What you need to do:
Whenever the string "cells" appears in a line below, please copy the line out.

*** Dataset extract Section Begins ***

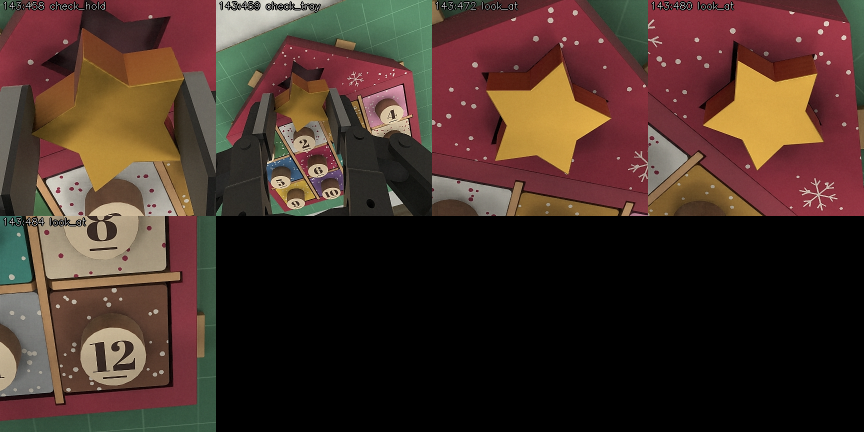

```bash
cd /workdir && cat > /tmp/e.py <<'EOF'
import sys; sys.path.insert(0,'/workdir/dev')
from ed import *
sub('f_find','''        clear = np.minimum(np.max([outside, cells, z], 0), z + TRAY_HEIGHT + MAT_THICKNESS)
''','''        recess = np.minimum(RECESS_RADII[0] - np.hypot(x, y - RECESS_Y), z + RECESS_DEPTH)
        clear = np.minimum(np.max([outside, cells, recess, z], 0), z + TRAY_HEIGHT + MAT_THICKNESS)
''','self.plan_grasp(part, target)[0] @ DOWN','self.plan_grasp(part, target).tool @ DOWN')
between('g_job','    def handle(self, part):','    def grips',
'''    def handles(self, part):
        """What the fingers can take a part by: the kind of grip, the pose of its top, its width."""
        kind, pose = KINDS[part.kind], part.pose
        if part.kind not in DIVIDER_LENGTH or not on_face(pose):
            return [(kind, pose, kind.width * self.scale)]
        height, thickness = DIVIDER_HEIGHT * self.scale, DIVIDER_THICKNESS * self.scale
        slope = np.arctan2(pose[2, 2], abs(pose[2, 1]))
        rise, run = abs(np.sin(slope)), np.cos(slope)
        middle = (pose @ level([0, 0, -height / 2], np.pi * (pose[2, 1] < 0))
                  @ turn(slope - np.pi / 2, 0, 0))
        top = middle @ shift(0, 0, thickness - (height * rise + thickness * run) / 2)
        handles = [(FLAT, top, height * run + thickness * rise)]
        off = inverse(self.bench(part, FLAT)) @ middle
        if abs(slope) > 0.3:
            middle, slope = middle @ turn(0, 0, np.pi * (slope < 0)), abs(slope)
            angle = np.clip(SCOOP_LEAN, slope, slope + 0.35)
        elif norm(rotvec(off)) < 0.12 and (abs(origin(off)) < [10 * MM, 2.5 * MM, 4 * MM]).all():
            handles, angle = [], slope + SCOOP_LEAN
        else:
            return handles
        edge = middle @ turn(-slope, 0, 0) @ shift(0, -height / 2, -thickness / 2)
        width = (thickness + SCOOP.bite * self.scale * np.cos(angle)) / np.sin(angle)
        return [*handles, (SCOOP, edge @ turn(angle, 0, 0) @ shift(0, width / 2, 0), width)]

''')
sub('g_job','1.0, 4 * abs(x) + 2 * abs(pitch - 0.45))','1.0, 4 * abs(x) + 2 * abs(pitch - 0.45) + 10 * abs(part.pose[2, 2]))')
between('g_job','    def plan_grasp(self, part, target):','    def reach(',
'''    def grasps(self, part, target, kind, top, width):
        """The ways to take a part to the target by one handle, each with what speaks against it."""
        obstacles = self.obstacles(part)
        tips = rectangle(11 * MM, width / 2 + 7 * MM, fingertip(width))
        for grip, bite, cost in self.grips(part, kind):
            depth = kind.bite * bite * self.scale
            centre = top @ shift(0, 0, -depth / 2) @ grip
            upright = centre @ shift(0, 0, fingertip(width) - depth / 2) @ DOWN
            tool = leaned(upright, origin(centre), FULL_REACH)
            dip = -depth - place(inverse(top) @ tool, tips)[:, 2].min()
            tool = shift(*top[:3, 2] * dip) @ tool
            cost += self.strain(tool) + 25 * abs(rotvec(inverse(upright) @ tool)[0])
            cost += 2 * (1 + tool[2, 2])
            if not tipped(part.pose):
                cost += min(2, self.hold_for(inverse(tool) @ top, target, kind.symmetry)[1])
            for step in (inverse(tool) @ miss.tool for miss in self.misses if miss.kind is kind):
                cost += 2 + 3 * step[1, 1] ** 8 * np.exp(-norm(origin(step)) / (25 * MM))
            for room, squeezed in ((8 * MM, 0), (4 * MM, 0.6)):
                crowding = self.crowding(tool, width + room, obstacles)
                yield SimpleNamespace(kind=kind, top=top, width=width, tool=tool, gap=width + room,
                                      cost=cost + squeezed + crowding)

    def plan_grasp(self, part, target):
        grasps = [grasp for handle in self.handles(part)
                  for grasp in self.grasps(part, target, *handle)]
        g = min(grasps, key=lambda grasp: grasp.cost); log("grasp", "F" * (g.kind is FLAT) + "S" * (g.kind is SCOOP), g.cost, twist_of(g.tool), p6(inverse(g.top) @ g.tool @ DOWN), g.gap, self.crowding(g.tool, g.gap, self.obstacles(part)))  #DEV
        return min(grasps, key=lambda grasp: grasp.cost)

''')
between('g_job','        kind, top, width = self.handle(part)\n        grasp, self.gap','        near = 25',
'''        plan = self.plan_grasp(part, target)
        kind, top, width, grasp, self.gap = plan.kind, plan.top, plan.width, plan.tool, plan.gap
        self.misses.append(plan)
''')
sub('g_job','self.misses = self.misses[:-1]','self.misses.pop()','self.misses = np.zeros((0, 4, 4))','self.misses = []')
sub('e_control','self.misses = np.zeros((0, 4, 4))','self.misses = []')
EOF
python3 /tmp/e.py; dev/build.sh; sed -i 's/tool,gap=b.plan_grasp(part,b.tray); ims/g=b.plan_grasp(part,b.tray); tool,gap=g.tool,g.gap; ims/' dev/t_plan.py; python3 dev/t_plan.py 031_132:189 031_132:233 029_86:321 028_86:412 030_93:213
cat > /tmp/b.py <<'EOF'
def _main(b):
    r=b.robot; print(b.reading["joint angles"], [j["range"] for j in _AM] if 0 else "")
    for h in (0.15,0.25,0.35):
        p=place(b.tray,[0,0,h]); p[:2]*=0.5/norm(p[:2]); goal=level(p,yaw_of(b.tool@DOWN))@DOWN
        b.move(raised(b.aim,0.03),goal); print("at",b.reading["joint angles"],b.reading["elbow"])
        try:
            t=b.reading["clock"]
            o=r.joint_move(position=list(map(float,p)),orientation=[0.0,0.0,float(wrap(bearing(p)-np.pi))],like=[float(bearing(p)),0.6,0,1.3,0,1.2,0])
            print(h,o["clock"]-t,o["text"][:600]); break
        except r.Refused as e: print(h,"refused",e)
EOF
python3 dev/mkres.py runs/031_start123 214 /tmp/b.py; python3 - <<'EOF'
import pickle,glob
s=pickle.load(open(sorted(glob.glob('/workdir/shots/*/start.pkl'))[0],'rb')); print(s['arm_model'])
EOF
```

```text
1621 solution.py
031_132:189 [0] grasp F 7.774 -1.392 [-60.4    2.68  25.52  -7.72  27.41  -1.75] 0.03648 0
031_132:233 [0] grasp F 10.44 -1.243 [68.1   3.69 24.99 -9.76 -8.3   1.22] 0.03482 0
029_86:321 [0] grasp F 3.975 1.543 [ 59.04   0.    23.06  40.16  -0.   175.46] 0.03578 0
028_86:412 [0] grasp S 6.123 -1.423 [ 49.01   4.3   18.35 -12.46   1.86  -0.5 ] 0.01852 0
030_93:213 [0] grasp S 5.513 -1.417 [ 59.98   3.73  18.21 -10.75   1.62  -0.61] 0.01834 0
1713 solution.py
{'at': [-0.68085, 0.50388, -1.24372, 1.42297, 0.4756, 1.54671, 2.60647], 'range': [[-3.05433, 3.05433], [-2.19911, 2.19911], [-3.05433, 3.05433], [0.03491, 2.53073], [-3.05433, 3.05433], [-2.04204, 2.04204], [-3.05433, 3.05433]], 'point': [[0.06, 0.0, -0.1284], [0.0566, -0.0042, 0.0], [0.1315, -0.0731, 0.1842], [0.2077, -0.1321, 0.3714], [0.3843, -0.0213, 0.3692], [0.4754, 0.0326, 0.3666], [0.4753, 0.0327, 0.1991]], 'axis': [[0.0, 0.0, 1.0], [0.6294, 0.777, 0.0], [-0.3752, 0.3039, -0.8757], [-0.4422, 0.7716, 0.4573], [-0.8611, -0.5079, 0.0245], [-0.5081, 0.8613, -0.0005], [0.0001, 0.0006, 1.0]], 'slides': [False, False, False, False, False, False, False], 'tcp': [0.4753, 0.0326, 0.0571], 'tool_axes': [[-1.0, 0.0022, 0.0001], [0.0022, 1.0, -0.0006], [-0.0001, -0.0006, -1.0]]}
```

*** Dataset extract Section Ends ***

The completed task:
sub('f_find','''        clear = np.minimum(np.max([outside, cells, z], 0), z + TRAY_HEIGHT + MAT_THICKNESS)
        clear = np.minimum(np.max([outside, cells, recess, z], 0), z + TRAY_HEIGHT + MAT_THICKNESS)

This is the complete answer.